Il conglomerato & il sé

Semplificando, posso sunteggiare alcuni spunti presenti nei miei due precedenti articoli affermando che riguardavano la presenza nell’inquadratura del sé del fotografo.

Poi vi sono le costruzioni attorno ad un sé.

Già, il sé del fotografo ed un sé ideato.

Si fa presto a dire sé, sia il (attribuito al fotografo) o un (rappresentato dal fotografo).

Gli austriaci si sono scervellati, su questa cosa qui.

Prima di Freud, Kohut ha teorizzato il sé come una entità psichica mossa dall’io e forgiata dal confronto con altri sé.

Kohut o no, suona intuitivo ritenere che in una opera dell’umano ingegno la differenza tra il sé esplicitamente rivelato dall’autore ed un sé frutto di elaborazione artistica la differenza è sfumata.

Se si vede l’autore, si vede l’autore; se si vede una cosa fatta dall’autore, è sempre espressione dell’autore.

Mario Soldati – esempio topico, ma vale per tutti, tanto da spingermi ad affermare che in letteratura tutto è narrativa, persino la saggistica –  traeva molto dalla sua vita, nello scrivere, ma anche non l’avesse fatto la sua personalità sarebbe trapelata traverso la cifra stilistica.

Costruzioni attorno ad un sé, dicevo.

Siamo al conglomerato di Javier Luna.

Si, conglomerato.

Sapete, potrei dilungarmi su suggestive e soggettive analisi e interpretazioni di sapore metaforico.

Dire che il bulbo oculare pare un mondo, i nervi i confini di sua carta politica, il cristallino un vulcano, la pupilla sua eruzione…
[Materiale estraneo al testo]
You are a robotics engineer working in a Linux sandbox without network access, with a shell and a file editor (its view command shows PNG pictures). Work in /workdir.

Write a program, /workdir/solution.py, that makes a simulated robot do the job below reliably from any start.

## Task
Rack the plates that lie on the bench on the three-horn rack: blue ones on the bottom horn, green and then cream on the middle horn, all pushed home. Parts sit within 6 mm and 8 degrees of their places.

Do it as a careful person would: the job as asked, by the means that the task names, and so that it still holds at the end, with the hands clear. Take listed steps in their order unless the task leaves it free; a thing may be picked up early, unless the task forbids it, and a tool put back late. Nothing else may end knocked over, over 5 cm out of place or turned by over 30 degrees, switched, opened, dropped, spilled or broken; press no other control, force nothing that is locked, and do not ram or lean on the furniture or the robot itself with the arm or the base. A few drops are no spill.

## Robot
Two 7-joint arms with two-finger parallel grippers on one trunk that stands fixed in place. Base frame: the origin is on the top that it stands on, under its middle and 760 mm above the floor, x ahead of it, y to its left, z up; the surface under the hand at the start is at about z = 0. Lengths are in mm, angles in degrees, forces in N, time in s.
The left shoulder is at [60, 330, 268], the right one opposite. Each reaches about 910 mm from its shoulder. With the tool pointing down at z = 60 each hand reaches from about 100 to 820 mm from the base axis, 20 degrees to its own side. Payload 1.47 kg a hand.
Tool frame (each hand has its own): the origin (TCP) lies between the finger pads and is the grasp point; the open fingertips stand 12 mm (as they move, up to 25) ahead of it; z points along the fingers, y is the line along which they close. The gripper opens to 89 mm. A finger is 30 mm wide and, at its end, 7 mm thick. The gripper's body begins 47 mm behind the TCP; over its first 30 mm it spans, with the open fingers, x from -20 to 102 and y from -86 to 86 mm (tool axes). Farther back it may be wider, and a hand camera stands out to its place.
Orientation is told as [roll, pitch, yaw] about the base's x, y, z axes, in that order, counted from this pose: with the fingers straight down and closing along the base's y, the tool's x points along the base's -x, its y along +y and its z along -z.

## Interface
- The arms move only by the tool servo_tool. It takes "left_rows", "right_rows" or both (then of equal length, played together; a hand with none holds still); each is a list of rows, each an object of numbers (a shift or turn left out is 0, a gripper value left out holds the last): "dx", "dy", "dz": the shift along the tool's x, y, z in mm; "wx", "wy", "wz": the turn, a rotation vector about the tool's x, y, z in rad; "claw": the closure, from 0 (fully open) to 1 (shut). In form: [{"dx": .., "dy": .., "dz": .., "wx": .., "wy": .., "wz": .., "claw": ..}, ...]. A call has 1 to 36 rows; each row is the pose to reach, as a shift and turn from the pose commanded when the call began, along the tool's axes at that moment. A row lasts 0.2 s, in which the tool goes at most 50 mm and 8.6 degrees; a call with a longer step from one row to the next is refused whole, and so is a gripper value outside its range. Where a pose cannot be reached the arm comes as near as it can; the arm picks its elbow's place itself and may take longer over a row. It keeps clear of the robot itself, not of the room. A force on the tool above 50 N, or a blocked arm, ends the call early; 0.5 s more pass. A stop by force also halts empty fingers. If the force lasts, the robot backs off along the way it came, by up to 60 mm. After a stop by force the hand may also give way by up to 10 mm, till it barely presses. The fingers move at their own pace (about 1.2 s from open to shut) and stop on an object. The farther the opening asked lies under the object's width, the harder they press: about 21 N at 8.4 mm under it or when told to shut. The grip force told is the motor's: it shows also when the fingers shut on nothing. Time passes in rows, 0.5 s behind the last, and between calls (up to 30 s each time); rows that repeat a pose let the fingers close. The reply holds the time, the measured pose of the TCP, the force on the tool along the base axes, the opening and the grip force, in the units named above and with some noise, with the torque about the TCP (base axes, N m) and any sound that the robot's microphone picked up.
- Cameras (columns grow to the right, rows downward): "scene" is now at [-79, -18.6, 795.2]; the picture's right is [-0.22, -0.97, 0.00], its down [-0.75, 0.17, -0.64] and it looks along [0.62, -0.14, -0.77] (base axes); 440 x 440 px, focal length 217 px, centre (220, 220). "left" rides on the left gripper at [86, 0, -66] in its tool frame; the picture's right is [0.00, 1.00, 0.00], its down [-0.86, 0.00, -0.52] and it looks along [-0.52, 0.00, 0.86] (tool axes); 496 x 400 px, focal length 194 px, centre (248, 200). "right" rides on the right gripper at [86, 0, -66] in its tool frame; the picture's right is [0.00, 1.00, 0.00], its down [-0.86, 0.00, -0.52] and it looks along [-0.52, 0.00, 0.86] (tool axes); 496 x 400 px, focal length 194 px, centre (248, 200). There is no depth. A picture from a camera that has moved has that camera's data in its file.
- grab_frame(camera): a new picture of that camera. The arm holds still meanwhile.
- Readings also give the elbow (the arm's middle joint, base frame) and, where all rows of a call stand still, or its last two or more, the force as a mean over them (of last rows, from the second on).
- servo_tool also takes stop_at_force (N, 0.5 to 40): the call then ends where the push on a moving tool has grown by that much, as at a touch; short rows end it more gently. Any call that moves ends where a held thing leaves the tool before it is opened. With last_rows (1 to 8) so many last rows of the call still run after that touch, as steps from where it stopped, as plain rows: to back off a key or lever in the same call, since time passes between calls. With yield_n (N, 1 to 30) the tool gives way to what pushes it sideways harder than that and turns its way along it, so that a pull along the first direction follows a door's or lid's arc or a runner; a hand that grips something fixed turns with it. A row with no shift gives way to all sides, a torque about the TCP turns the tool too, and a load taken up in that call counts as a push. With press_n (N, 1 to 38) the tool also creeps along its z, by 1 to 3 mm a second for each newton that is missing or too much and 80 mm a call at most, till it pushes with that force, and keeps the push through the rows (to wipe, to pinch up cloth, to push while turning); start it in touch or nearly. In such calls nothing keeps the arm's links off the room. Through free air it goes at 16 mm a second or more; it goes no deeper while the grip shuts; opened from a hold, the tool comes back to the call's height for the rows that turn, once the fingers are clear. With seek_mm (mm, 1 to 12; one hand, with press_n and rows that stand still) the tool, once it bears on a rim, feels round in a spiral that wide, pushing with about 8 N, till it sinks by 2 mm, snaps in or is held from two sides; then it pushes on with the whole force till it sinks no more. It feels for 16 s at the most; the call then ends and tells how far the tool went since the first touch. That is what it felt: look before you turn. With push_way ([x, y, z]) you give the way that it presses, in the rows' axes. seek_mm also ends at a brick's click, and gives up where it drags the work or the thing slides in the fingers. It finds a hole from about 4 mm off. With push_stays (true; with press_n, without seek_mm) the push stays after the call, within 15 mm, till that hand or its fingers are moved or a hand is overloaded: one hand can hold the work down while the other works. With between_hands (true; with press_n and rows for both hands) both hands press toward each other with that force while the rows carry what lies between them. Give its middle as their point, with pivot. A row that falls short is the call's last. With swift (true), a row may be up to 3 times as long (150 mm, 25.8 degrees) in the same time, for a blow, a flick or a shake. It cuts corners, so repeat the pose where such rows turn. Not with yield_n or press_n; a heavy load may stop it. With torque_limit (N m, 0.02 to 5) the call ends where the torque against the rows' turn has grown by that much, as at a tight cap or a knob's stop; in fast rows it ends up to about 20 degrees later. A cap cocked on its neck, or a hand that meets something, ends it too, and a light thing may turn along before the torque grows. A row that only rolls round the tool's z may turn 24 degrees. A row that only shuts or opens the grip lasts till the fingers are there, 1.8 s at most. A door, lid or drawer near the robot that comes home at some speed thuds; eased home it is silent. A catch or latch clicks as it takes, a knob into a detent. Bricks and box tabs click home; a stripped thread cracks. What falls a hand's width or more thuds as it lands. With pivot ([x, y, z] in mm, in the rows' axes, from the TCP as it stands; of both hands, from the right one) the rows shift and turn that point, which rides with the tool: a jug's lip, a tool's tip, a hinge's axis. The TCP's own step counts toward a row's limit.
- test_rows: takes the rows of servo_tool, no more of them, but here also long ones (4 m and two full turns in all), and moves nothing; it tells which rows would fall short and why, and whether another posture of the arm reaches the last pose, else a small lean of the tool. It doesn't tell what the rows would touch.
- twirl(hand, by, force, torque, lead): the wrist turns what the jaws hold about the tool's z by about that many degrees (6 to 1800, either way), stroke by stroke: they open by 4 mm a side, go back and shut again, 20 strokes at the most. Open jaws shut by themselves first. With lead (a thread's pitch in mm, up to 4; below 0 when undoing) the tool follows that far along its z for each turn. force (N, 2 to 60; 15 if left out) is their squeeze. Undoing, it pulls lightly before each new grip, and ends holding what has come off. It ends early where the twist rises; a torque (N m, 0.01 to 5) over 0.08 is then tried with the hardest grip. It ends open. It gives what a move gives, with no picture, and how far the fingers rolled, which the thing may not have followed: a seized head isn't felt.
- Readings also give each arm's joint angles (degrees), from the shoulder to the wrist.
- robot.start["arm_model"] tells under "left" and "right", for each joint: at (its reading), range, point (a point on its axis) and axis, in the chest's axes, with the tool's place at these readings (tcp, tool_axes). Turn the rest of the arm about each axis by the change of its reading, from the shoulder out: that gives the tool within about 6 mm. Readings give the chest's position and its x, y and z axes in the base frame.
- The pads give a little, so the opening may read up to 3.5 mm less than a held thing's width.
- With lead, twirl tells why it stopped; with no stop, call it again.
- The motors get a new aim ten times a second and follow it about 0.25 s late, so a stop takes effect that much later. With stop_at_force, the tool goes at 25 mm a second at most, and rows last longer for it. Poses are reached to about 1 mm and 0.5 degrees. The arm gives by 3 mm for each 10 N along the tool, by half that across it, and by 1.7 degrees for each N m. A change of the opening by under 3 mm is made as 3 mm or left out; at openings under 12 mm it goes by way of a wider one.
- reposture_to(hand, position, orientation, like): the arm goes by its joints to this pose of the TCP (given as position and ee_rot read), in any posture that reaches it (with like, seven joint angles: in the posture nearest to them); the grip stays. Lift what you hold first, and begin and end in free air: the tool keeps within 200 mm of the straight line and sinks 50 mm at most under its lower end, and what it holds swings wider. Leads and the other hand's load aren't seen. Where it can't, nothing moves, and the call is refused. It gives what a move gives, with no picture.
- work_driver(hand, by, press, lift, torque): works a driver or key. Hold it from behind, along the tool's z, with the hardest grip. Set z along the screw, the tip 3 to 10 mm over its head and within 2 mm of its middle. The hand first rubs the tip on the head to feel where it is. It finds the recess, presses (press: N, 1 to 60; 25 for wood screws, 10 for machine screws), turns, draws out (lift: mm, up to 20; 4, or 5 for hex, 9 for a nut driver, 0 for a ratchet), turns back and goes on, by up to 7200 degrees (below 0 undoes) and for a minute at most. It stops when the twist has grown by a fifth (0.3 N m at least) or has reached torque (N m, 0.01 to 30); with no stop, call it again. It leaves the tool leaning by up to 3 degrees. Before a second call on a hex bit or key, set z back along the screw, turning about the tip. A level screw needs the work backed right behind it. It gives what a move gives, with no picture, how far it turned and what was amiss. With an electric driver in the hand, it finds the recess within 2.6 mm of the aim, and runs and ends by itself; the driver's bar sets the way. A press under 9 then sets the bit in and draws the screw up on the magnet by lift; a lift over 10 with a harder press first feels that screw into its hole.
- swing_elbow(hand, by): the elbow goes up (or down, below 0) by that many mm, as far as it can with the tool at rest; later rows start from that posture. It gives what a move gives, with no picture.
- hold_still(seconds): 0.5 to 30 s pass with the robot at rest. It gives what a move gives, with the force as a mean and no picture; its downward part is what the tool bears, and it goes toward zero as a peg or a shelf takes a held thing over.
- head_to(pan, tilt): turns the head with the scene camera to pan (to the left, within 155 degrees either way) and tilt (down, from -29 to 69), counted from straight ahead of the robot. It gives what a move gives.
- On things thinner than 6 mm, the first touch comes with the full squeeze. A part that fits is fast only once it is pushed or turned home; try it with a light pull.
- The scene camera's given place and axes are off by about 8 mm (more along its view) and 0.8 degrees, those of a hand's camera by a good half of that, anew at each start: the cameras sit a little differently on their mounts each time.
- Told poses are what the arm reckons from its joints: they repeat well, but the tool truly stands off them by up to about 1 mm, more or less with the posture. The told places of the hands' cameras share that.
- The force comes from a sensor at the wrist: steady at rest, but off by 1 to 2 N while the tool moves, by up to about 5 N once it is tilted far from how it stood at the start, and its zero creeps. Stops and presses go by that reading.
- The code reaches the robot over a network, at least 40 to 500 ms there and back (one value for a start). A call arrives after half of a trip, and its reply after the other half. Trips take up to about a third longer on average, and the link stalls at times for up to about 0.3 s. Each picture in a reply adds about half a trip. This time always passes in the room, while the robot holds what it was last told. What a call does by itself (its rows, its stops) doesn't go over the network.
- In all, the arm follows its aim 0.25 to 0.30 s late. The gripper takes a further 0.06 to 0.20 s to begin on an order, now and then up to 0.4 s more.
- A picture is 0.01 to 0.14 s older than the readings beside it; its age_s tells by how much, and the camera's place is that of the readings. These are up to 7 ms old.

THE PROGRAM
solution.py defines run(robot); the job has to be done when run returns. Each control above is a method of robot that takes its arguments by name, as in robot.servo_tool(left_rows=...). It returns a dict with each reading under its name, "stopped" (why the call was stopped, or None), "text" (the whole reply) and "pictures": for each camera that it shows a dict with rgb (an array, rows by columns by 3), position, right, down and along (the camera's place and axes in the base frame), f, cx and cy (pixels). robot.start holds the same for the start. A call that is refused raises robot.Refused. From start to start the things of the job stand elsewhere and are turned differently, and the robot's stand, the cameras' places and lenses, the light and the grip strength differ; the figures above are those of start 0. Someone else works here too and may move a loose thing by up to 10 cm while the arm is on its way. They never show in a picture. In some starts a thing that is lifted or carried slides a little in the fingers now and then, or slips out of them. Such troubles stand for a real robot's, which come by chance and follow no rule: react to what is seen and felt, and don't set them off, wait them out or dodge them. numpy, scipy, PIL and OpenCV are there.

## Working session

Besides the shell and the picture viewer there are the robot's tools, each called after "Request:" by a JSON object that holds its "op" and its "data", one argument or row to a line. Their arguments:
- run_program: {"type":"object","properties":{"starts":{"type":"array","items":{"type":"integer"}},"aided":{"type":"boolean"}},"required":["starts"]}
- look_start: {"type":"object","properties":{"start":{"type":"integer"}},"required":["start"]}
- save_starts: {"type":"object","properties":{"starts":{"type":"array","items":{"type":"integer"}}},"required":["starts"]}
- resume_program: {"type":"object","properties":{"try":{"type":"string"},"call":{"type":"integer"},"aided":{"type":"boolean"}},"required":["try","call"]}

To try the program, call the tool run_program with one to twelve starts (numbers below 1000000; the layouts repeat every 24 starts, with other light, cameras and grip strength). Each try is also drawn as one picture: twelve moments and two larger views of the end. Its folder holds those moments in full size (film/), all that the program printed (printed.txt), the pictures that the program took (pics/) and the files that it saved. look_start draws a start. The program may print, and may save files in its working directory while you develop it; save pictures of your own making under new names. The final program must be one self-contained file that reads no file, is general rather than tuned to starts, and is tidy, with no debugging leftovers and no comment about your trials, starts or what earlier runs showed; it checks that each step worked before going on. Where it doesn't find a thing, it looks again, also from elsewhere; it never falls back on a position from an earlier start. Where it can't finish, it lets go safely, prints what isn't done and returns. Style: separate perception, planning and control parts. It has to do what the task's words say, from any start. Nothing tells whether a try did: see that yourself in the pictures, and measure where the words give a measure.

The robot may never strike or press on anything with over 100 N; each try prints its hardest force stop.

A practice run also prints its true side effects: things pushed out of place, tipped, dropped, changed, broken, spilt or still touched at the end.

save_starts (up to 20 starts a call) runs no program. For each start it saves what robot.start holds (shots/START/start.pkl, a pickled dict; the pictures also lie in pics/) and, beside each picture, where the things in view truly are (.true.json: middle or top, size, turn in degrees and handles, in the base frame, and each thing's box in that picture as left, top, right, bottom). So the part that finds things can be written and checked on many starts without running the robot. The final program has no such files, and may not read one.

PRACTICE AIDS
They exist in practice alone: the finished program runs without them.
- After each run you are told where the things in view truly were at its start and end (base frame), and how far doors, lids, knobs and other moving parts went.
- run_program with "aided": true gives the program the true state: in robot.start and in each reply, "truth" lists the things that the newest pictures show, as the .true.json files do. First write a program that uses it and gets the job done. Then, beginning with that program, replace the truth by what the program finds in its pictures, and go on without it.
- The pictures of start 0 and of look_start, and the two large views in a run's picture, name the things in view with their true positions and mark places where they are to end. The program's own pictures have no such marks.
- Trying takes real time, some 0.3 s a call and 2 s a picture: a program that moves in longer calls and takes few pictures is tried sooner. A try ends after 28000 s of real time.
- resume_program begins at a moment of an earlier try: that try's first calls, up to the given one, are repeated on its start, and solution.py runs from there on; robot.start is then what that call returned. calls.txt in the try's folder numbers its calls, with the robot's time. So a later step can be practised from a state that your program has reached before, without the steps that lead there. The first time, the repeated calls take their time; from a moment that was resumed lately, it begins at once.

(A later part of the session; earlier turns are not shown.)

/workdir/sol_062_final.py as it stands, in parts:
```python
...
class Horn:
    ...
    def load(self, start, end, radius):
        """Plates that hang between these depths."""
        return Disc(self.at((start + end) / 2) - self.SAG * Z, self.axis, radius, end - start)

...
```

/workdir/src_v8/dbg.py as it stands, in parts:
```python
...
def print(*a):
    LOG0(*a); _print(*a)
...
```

Che il frammento d’uomo sovrastato da quel mondo non può sottrarsi alla dimensione universale che ne condiziona i pensieri, e che…

No, basta così.

Basta una parola, conglomerato.

Gìà, conglomerato.

Vuol dire un sacco di cose, conglomerato.

A me basta l’accezione geologica.

Di questa, il granuloso fluire, addensarsi, compattarsi.

Carne è, materia viva.

Carne più carne di quando era carne davvero, mai fosse stata.

Un mirabile esito di Javier.

Ecco, la Fotografia.

Sa farsi lirica scultura, quando può.

E qui, può.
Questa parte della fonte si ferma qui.